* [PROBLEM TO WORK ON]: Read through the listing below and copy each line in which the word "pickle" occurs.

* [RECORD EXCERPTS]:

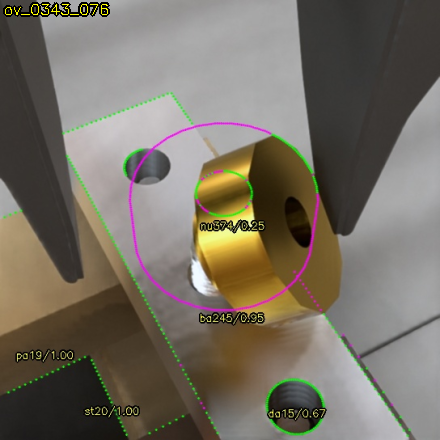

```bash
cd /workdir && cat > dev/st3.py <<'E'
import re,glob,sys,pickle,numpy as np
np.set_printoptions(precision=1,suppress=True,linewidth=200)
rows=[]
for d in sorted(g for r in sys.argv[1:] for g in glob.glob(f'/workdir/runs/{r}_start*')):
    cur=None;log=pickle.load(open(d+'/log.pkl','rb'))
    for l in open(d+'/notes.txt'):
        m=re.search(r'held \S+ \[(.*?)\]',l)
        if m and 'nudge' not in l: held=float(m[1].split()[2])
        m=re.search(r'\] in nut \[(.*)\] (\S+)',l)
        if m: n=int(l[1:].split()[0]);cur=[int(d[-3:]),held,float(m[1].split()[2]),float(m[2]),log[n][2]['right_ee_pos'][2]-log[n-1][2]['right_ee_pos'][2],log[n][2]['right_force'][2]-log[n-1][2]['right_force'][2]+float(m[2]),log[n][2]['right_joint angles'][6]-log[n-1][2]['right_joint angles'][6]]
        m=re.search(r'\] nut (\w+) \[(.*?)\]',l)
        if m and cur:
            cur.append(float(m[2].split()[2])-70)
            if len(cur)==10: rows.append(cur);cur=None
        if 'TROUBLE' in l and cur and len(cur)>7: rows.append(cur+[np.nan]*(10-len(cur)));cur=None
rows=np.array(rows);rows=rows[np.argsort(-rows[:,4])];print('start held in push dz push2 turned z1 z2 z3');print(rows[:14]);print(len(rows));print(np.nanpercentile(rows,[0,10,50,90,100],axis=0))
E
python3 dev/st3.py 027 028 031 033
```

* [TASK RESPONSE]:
import re,glob,sys,pickle,numpy as np
    cur=None;log=pickle.load(open(d+'/log.pkl','rb'))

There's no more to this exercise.